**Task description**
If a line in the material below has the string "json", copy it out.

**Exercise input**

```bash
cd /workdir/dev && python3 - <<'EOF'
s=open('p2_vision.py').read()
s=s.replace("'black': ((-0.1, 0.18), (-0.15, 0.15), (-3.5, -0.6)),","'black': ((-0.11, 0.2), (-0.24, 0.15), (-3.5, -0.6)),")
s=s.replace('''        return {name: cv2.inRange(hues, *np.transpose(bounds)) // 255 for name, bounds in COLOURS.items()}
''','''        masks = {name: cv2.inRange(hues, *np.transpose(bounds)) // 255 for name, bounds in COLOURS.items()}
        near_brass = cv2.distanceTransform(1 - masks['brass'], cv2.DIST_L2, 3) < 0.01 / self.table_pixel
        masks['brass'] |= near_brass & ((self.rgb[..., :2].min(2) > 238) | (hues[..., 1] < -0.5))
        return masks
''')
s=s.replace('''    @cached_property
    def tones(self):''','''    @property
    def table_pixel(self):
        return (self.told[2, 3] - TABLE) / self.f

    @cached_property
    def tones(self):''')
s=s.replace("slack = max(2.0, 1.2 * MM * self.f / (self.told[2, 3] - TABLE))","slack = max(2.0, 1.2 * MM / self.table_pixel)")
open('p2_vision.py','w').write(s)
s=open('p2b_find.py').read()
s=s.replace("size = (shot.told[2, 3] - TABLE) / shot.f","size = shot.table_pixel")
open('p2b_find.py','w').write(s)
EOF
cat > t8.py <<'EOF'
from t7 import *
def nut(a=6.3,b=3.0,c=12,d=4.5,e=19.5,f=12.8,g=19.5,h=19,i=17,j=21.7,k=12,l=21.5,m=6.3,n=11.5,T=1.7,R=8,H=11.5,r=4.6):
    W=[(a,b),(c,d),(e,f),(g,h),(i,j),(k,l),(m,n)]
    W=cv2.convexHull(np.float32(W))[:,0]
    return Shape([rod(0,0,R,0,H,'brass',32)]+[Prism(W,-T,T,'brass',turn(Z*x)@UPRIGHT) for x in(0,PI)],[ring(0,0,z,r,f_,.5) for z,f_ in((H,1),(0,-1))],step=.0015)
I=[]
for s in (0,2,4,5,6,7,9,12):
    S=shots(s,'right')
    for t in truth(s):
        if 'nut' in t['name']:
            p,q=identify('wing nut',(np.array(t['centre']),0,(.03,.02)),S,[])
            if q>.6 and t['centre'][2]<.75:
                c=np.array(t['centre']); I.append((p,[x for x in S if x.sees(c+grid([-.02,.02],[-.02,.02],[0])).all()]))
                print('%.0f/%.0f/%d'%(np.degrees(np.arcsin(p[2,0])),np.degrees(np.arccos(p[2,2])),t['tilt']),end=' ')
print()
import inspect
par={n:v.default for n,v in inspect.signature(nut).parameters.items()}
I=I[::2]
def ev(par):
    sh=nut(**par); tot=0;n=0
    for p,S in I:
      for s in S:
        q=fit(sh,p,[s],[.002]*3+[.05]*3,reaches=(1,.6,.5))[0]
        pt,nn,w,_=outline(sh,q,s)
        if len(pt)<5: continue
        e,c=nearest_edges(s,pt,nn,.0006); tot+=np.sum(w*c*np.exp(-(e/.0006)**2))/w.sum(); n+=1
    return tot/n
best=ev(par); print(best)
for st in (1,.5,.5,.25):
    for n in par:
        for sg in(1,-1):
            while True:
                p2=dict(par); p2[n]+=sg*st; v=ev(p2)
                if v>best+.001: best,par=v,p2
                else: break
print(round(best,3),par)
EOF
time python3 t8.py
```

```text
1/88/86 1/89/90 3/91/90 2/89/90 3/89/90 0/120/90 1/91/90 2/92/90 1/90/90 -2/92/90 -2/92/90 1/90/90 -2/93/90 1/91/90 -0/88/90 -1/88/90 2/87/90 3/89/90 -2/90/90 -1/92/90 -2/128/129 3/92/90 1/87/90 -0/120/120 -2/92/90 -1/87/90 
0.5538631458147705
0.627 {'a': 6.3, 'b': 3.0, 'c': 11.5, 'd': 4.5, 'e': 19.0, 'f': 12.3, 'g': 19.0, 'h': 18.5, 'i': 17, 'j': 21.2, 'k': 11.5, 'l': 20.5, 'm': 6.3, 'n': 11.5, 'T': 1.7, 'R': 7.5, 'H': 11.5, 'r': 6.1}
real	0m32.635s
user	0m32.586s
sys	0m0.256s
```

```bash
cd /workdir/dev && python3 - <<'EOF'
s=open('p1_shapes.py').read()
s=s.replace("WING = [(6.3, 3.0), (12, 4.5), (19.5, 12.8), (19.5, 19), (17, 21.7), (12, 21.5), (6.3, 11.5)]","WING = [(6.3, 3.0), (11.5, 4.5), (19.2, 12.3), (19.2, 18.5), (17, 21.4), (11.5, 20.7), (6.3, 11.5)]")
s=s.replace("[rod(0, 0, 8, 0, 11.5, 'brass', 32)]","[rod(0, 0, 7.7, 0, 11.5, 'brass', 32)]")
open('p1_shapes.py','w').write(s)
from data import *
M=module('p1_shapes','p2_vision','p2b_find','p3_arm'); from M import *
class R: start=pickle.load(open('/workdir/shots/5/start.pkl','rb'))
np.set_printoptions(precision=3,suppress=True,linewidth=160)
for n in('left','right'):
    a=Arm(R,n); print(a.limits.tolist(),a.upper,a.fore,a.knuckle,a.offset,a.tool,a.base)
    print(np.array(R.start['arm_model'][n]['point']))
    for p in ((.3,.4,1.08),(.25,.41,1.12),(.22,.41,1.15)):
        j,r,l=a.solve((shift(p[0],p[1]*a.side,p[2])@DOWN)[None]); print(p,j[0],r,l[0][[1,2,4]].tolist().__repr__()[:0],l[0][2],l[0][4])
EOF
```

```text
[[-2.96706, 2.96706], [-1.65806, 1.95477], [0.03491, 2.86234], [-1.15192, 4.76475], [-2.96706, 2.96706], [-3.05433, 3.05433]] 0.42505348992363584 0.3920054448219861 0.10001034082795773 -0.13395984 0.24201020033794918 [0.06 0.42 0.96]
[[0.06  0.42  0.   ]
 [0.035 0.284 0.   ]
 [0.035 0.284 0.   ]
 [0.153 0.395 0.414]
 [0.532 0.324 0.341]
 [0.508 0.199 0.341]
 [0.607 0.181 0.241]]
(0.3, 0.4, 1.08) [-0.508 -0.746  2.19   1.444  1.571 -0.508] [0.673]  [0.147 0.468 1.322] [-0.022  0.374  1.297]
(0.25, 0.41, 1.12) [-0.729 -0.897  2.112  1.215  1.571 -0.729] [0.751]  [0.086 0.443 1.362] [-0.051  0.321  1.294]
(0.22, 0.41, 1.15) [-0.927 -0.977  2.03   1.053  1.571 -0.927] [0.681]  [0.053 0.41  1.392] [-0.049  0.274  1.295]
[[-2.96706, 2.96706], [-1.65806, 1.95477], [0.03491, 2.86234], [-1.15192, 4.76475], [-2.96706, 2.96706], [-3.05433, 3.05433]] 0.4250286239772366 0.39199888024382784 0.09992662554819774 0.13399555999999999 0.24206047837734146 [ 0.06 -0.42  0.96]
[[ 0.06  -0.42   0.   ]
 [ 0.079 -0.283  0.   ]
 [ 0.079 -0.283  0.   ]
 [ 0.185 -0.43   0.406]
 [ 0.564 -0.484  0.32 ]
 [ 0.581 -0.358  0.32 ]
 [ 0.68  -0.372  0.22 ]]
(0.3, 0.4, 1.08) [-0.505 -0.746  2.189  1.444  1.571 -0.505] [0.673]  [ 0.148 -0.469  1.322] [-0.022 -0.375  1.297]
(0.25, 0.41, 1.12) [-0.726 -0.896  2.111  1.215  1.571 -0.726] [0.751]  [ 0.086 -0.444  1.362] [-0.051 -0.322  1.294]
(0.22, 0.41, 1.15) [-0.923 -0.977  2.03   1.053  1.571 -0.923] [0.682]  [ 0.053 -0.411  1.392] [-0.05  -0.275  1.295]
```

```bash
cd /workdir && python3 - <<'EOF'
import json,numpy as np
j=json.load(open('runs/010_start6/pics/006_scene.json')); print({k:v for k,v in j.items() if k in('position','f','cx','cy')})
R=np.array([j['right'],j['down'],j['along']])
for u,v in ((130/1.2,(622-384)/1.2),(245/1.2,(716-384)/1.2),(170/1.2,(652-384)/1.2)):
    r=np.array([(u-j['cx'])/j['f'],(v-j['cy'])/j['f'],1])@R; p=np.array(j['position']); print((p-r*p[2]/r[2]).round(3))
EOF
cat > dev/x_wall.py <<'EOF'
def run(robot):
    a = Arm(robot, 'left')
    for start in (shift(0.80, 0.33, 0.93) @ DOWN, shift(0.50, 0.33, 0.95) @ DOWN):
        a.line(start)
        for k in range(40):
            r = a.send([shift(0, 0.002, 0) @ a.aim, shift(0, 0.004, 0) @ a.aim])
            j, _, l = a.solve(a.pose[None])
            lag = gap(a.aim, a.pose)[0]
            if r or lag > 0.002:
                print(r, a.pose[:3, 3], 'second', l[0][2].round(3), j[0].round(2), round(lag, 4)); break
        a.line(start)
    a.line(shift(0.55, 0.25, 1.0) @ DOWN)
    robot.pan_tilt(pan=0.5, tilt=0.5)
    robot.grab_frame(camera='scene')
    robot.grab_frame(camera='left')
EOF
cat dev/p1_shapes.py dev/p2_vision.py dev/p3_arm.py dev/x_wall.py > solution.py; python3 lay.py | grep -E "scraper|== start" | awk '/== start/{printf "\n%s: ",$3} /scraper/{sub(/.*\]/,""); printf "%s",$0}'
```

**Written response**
import json,numpy as np
j=json.load(open('runs/010_start6/pics/006_scene.json')); print({k:v for k,v in j.items() if k in('position','f','cx','cy')})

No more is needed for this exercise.